Nutrition and Well-being

Lorna RhodesFeatures, Nutritional Therapy, WellbeingLeave a Comment

nutrition and well-being Fresh fruits and vegetables salad
photography by Dean Mitchell

Well-being and good health is something we should aspire to and eating a healthy and well balanced diet is the key. We would all like to have a glow, plenty of vitality and a feeling of well-being. The media bombard us with so much information about losing weight, getting more exercise and the benefits or otherwise of many foods, that it is hard to put it all together to achieve optimal health and reach this goal.  We need to consider our spiritual wellness, social wellness, physical wellness and even our emotional wellness,  a all of these elements affect our wellbeing. And we know only too well how debilitating stress can be. This article will give you some guidelines with nutritional tips that may help put you on the road to feeling healthier and more energetic.

Often the root cause of not feeling great lies within our digestive system, which for many people does not function well. This is often caused by eating the wrong foods, such as greasy take-aways, processed foods, (high in sugar and fat) or just not eating plenty of fruit and vegetables all of which have an impact on our well-being.
Digestion starts in the mouth: how many times have you eaten in a hurry in the car, or in front of the television, not paying much attention to the food you are consuming? Food needs to be thoroughly chewed, to break down the food and mixed with saliva , which contains enzymes that are needed for digestion.
Fruits and vegetables give a good intake of anti-oxidants, and phytochemicals that mop up cell damaging ’free radical’ molecules and are also a good source of  fibre, vitamins and minerals, all of which are needed to keep the immune system working well to prevent infections and illnesses. Fibre is needed to keep the digestive tract healthy and encourage muscle contractions to make sure all the waste is eliminated properly. Many people suffer from constipation because they do not eat enough fibre. This is not good for well-being, as toxins that sit in the intestines could cause many unpleasant diseases. Another cause of constipation is dehydration, and many people do not drink enough water.
Insufficient water can be the cause of headaches, affect your energy levels, mood, and ability to think clearly. Keeping hydrated is also good for the skin.

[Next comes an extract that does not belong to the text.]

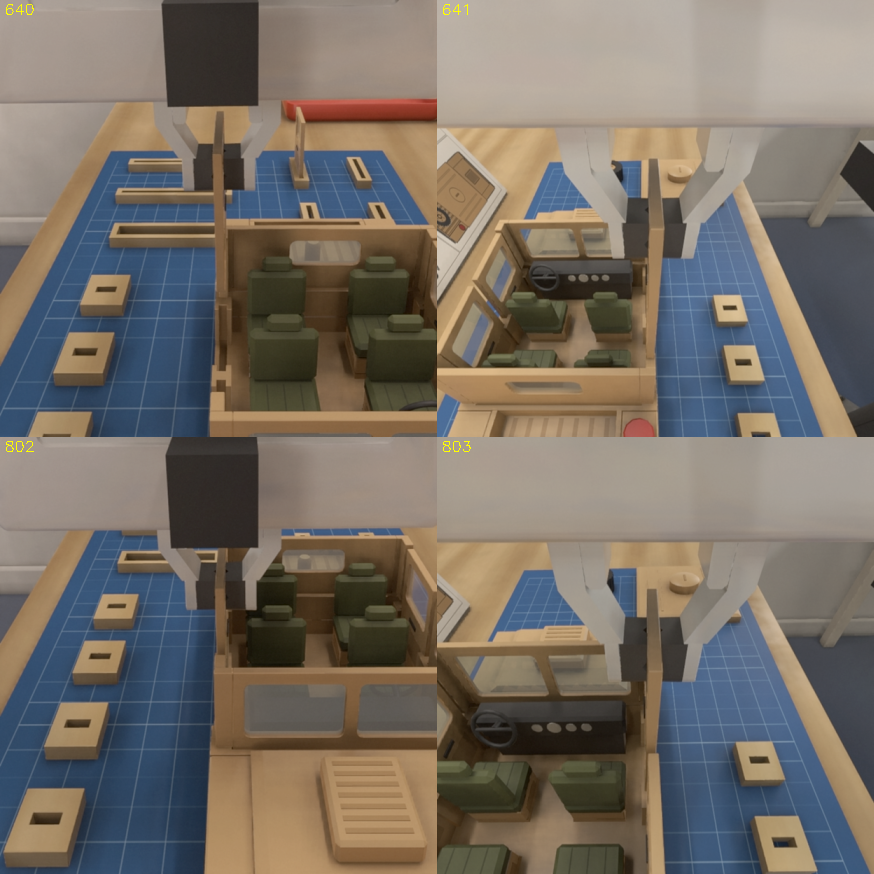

The key to health eating and good nutrition, is to be prepared, by making good choices when shopping. Try not to keep processed snacks in your house. Prepare some extra food for the week, such as a large batch of vegetable soup, so there’s always something healthy to eat. Scale down buying convenience foods, that is, anything in a package.
Your focus should be on eating nutritious foods that will protect your health and help you achieve a sense of well-being.

Make wellness a goal, rather than thinking only about weight loss, as going on unsustainable, gimmicky diets is not the solution. If you are overweight adopt a healthy lifestyle by eating real whole foods that are low GI, and stay active.

Research has shown that a bad diet is a major contributor to poor health, particularly heart disease, stroke, osteoporosis, and some cancers. It is a well known fact that there is a positive relationship between eating healthy eating and longevity. Such tips as eating plenty of vegetables and some fruits, a low saturated fat intake, reducing sugar and lowering salt consumption all help.
It is not only a long and healthy life that we wish for, but throughout life we would all like to experience a feeling of good health and well-being.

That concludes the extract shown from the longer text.